Das Bild zeigt eine Fluoreszenzmikroskopieaufnahme von Salmonellen-infizierte HeLa-Zellen. Die hier verwendeten Salmonellen entleeren ein fluoreszierendes Protein und erscheinen deshalb grün. Die humanen Wirtszellen wurden mit fluoreszierenden Farbstoffen gefärbt (rot/blau).

Fleißige Regler

Spannend ist auch, was nach der Infektion passiert: Die Bakterien wurden nämlich erst mit der Zeit so richtig aktiv. Während nach vier Stunden gerade einmal 1,4 Prozent der regulatorischen RNAs von ihnen stammten, waren es nach einem Tag 13,7 Prozent, berichten die ForscherInnen in "Nature". Von den über 300 regulatorischen RNAs der Salmonellen waren manche um das Zehnfache präsenter, eine sogar um das Hundertfache. Diese besonders fleißigen Regler nennen sich "PinT". Sie sorgen für das nötige Timing, wenn sich die Salmonellen nach der Invasion in den Wirtszellen breit machen, und schwächen deren Abwehrreaktionen.

Überrascht war das deutsch-österreichische ForscherInnenteam davon, dass im Laufe einer Salmonelleninfektion eine einzige RNA die Expressionsrate von ungefähr zehn Prozent aller RNA-Moleküle des Wirts beeinflussen kann.

Wie sich Bakterien etablieren


"PinT" formt vermutlich den Übergang vom invasiven Status der Mikroben zu einem Zellprogramm, mit dem sie sich optimal in den Wirtszellen vermehren können. Der "fleißige Regler" manipuliert aber auch die betroffenen menschlichen Zellen, fanden die WissenschafterInnen heraus. So unterdrückt er etwa Botenstoffe, die eine Entzündungsreaktion und damit die zelluläre Abwehr unterstützen. Dadurch können sich die Bakterien besser in den Zellen etablieren, meinen die ForscherInnen. Mit ihrer Arbeit zeigen sie, welche Auswirkungen die Regulation weniger, spezifischer Target-mRNAs im Bakterium auf die Wirtsantwort haben kann.

Ansätze für neue Therapien


Die neue Methode bietet die Möglichkeit, Infektionen aus einem neuen Blickwinkel zu studieren. In Zukunft könnten neue molekulare Schnittstellen der Wirt-Pathogen-Interaktion aufgezeigt werden, von denen einige vielleicht sogar neue Ansatzpunkte für Therapiestrategien bieten.

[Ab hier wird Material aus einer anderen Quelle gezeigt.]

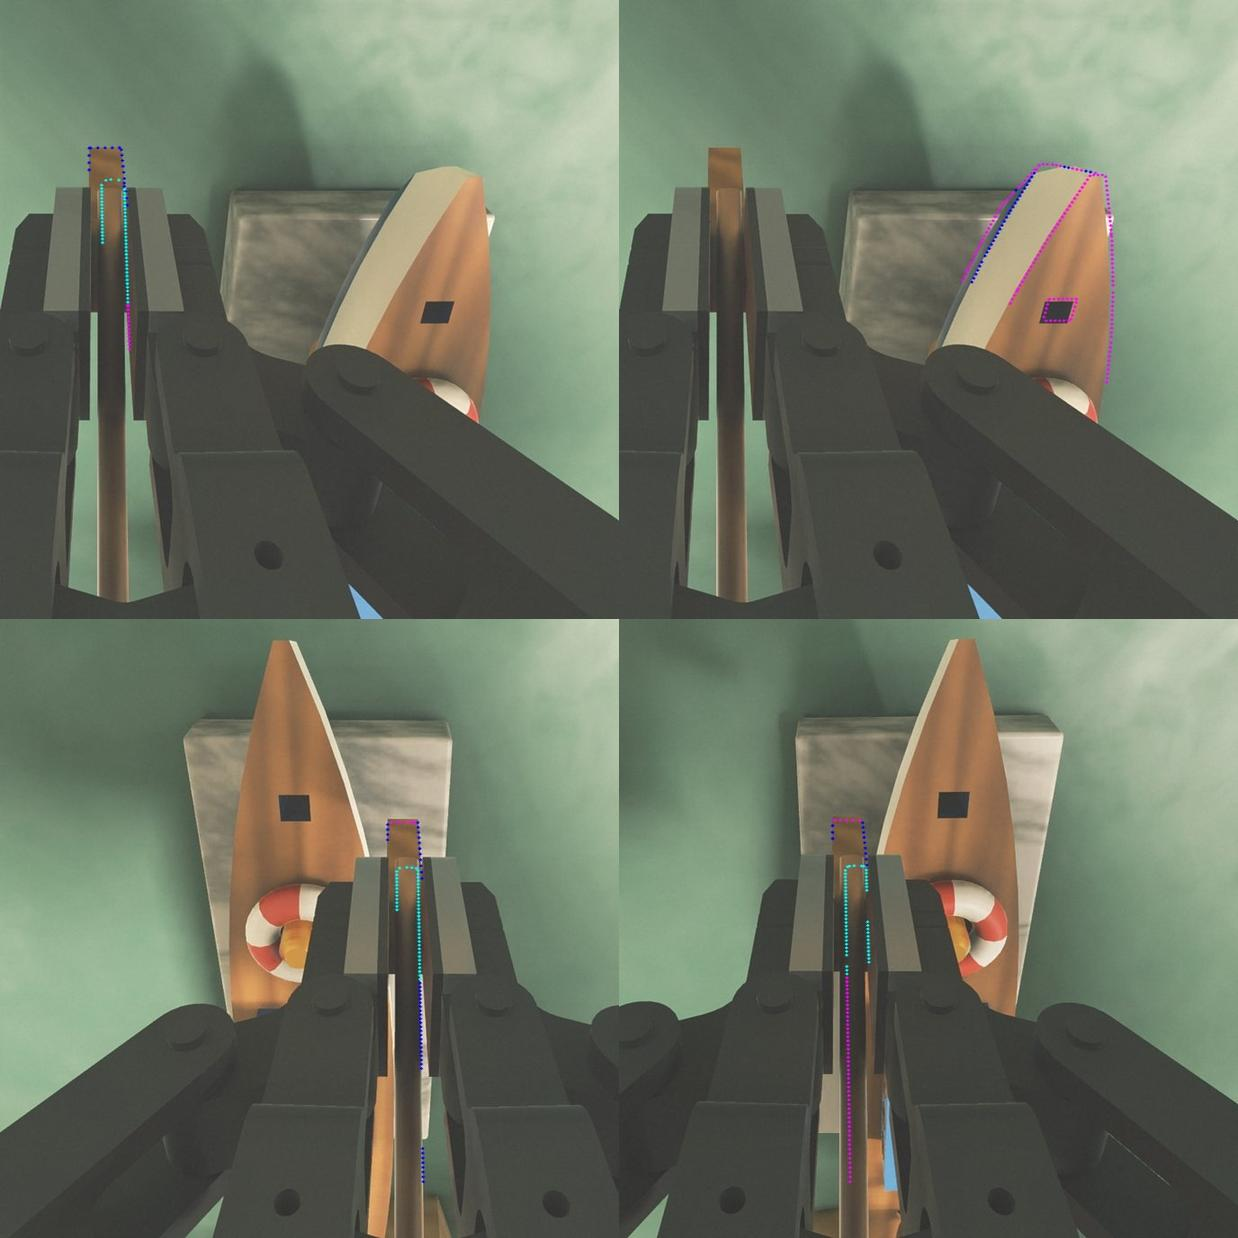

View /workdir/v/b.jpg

Mit diesem universalen Ansatz ist es außerdem möglich, das Verhalten von Krankheitserregern umfangreich und genau zu testen. "Unsere Methode kommt der wirklichen Umgebung während einer Krankheit näher als viele bisherige Tests. Sie ermöglicht es im Detail zu verstehen, wie sich Wirt und Pathogen gegenseitig beeinflussen", erklärt Fabian Amman.

Tests werden einfacher und billiger


Ihm zufolge können solche Ansätze langfristig dabei helfen, den Phenotyp von Pathogenen zu bestimmen. "Bisher führte man die Eigenschaften neu auftretender Krankheiterregerstämme meist auf den Genotyp zurück. Dabei wurde die Regulation entscheidender Gene oftmals außen vorgelassen. Mit der 'Dualen RNA-Sequenzierung' hingegen kann man relativ einfach und billig testen, in welchen Eigenschaften sich neue Stämme von bereits bekannten unterscheiden", schließt Fabian Amman. (APA/ps)

Das Paper "Dual RNA-seq unveils noncoding RNA functions in host–pathogen interactions" (AutorInnen: Alexander J. Westermann, Konrad U. Förstner, Fabian Amman, Lars Barquist, Yanjie Chao, Leon N. Schulte, Lydia Müller, Richard Reinhardt, Peter F. Stadler und Jörg Vogel) erschien am 20. Jänner 2016 in "Nature".